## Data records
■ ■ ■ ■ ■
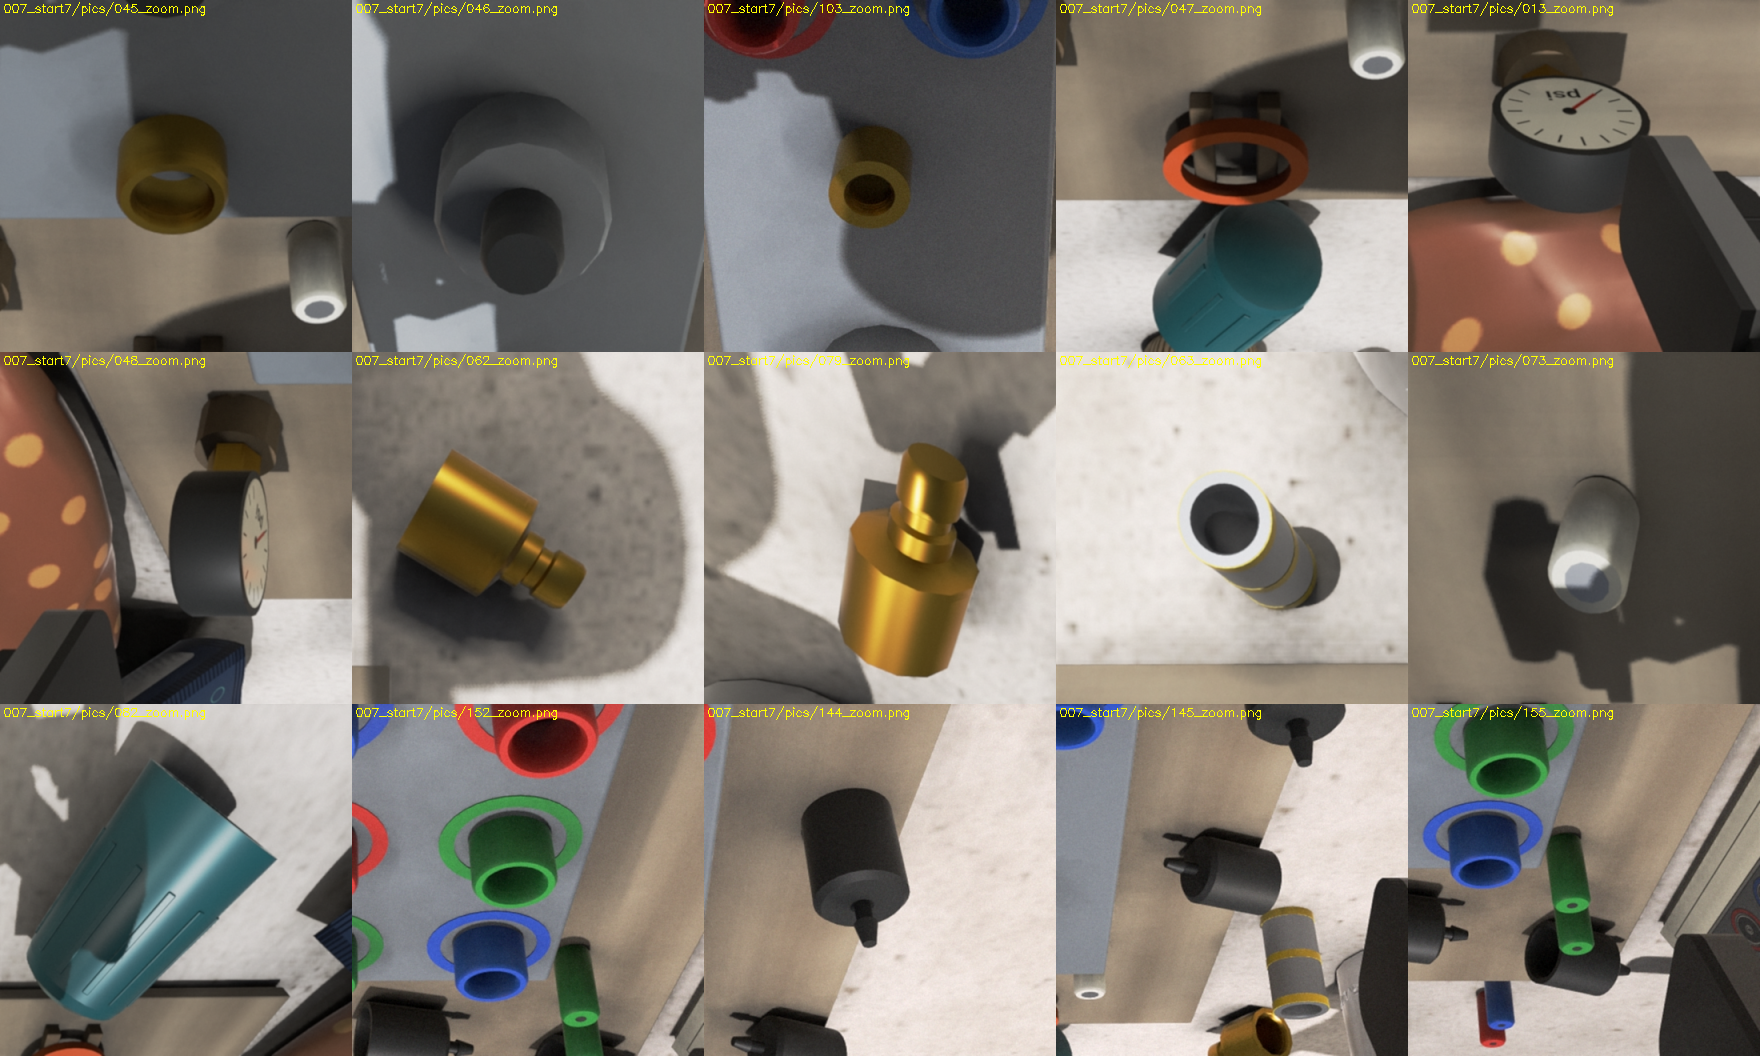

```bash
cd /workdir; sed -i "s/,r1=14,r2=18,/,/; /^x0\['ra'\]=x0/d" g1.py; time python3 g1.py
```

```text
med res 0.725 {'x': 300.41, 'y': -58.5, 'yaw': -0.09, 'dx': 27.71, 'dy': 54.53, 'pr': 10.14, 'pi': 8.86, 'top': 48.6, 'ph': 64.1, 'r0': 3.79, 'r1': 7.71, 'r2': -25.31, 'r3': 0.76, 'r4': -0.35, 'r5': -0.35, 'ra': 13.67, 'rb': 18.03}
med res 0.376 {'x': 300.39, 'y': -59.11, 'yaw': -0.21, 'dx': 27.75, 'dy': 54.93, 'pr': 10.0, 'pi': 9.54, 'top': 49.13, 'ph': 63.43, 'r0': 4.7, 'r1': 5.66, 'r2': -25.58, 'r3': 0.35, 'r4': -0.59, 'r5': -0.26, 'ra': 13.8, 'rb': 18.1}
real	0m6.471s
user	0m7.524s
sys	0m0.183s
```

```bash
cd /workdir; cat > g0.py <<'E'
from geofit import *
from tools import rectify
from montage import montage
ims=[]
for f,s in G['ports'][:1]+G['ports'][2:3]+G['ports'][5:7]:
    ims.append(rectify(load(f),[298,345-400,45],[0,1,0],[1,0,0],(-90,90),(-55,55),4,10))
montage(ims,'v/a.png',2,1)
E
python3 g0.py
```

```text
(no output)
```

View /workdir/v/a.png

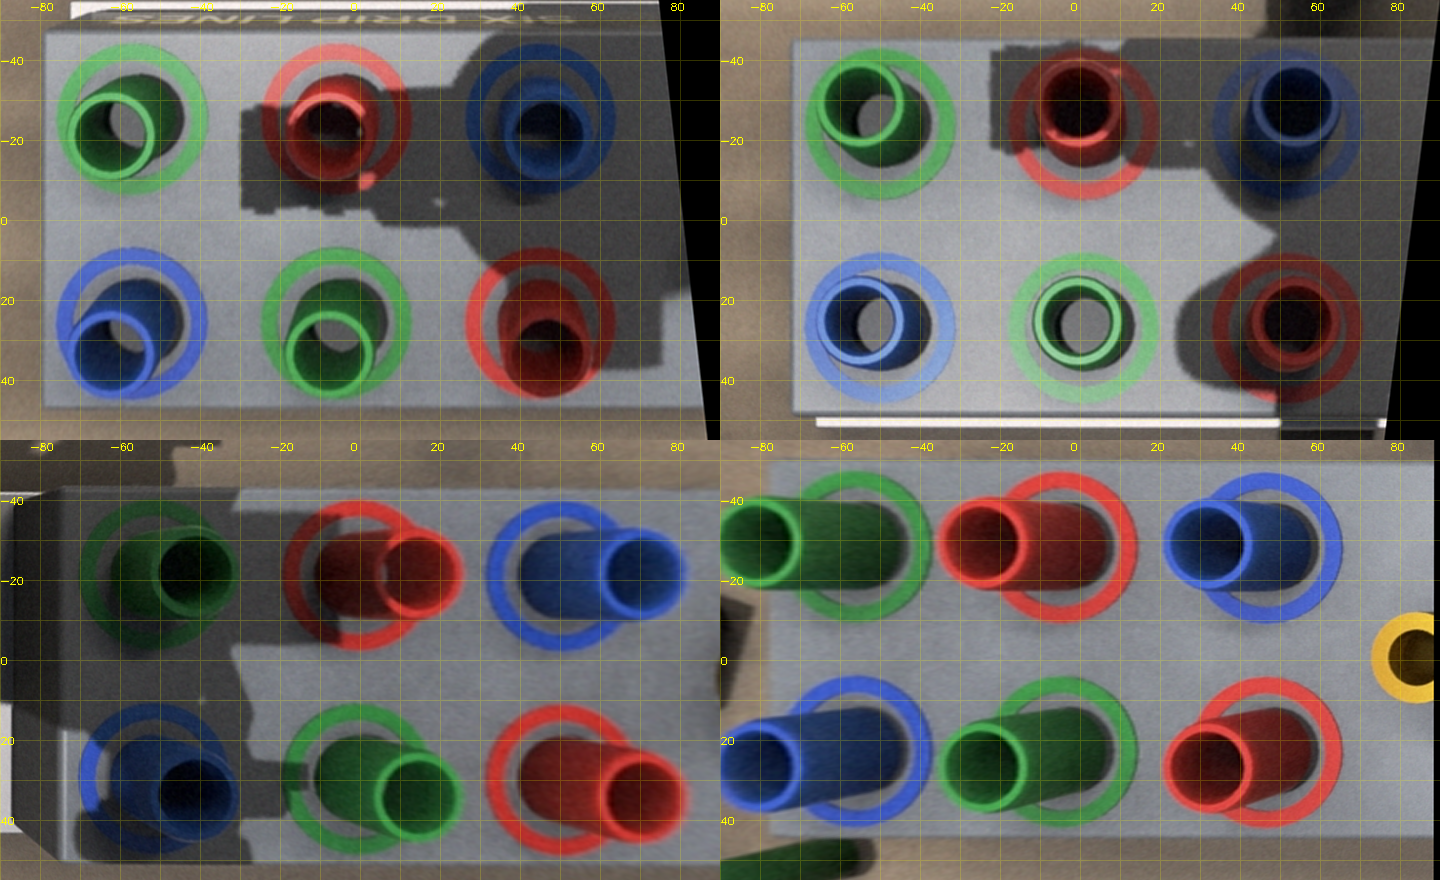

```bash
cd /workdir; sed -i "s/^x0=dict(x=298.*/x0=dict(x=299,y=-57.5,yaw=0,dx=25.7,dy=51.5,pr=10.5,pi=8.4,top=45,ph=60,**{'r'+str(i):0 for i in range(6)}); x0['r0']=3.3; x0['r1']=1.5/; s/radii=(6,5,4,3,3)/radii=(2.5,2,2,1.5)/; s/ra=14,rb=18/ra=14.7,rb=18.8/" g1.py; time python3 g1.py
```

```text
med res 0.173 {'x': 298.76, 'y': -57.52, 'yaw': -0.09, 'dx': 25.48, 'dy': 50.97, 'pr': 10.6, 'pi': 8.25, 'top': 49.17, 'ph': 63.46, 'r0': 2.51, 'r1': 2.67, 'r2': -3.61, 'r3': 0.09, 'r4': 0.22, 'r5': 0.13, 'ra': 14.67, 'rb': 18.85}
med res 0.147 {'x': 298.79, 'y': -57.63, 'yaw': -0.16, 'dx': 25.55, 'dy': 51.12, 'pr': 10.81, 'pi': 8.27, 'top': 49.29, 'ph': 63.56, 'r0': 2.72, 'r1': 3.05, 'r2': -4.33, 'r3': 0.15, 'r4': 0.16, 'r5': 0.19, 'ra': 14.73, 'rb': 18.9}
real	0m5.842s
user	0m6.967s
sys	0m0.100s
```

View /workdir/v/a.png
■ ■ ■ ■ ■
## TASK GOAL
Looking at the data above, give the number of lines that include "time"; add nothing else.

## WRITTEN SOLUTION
2